Compound geometric distribution I'm given an exercise to find a distribution of a r.v. $S_N$ constructed as follows:
$$S_N = \sum_{k=1}^{N+1} X_k$$
where $N \sim Geom(p), X_k \sim Exp(\lambda)$ for $p \in(0,1), \lambda >0$.

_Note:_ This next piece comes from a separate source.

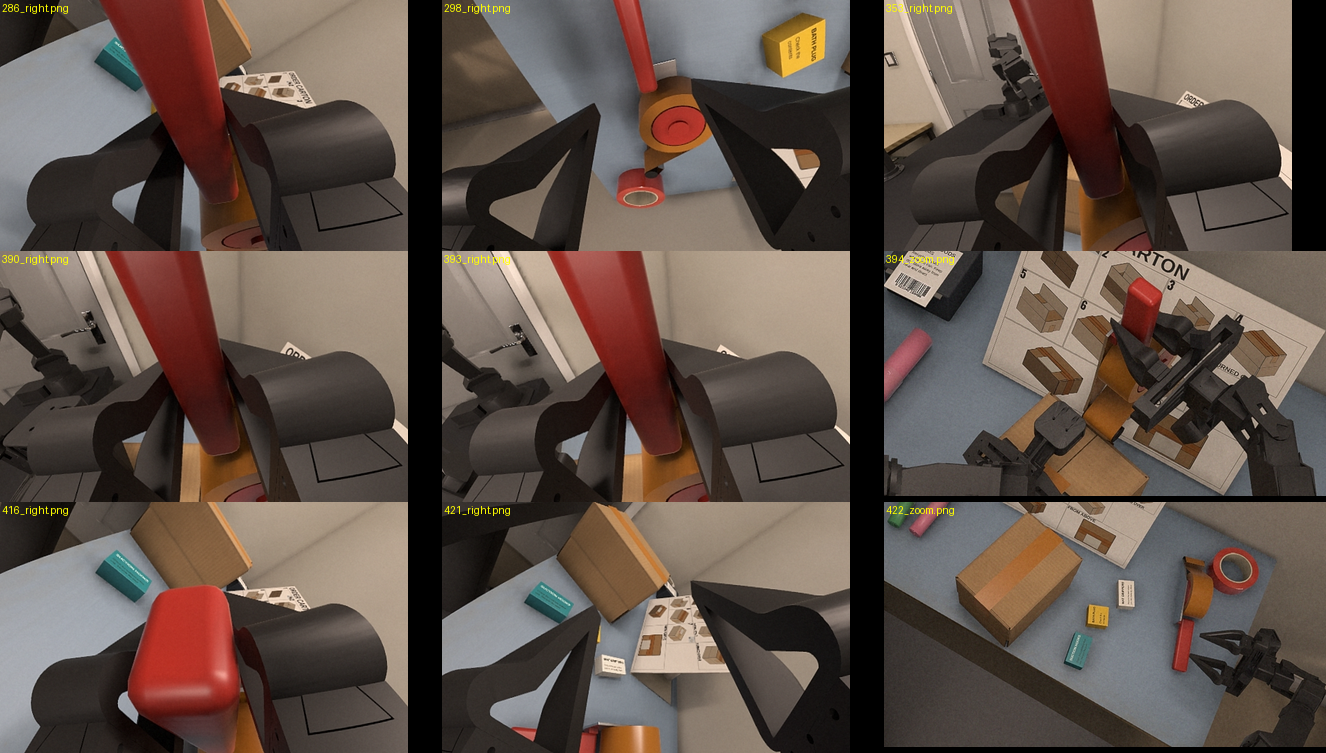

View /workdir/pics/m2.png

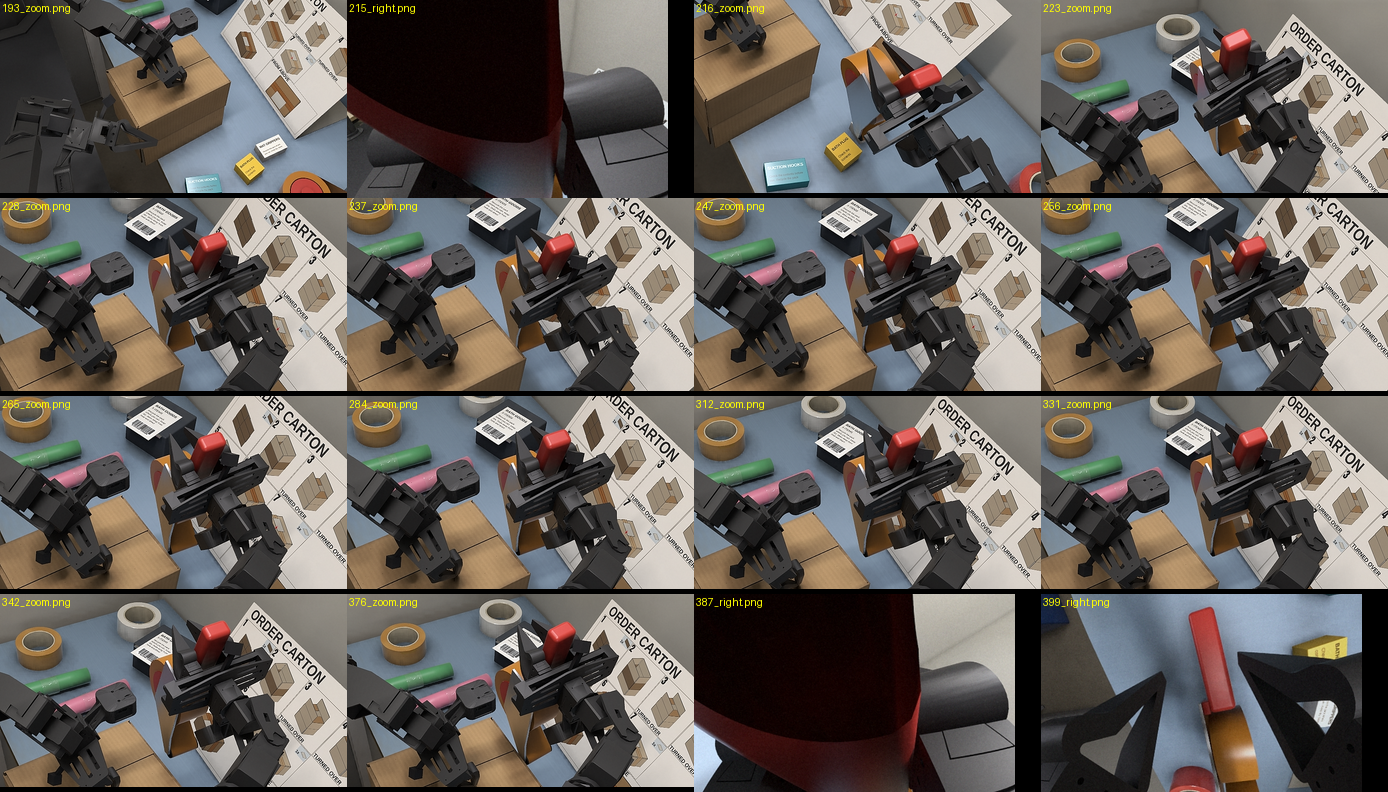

I recall from Non-Life Insurance course the following property of Laplace transform/PGF:
$$L_{S_N}(t) = g_N(L_X(t))$$
Since $L_X(t) = \frac{\lambda}{\lambda+t}$ and $g_N(t) = \frac{p}{1-(1-p)t}$
, plugging in one expression into another I obtained:
$$L_{S_N}(t) = p+(1-p)\frac{p\lambda}{p\lambda+t}$$
So here is my actual question. Is it possible to somehow recover a cdf from the given Laplace transform of the corresponding distribution ? I found a script where it's done but simply as a "property" but I would like to know some more detail and the theory behind it.
Any hint would be highly appreciated :)
 A: Fixed $n$, the R.V. $S_{n+1}$ has Erlang density, i.e.,
\begin{equation}
\nonumber
f_{S_{n+1}} (t)
= \lambda^{n+1} \frac{t^n}{n!} e^{-\lambda t} 
\end{equation}
which implies
\begin{equation}
\nonumber
\Pr(S_{n+1}\le t)
= \int_0^t \lambda^{n+1} \frac{z^n}{n!} e^{-\lambda z}  \mbox{d}z.
\end{equation}
Therefore
$$
\Pr(S_N\le t)
= \Pr\left ( \bigcup_{n\ge 0} \left\{ S_N\le t \cap N=n\right\} \right)\\
= \sum_{n\ge 0}  \Pr\left ( S_{N}\le t \cap N=n \right) \\
= \sum_{n\ge 0}  \Pr\left ( S_{N}\le t| N=n\right) \Pr\left (N=n \right)\\
= \sum_{n\ge 0}  \Pr\left ( S_{n+1}\le t\right) \Pr\left (N=n \right)\\
= \sum_{n\ge 0} \int_0^t \lambda^{n+1} \frac{z^n}{n!} e^{-\lambda z} \mbox{d}z \,p^n (1-p)\\
= \lambda (1-p) \int_0^t \sum_{n\ge 0}  \frac{(p \lambda z)^n}{n!} e^{-\lambda z} \mbox{d}z  \\
= \lambda (1-p) \int_0^t  e^{p \lambda z}  e^{-\lambda z} \mbox{d}z \\
= \lambda (1-p) \int_0^t  e^{- \lambda(1-p) z} \mbox{d}z\\
= 1-  e^{- \lambda(1-p) t},
$$
for which we recognize that $S_n$ is a random variable with the exponential law of parameter $\lambda(1-p)$.
Note that I could invert the integral and summation because the involved terms are all positive.
The same conclusion can be obtained with a characteristic function argument.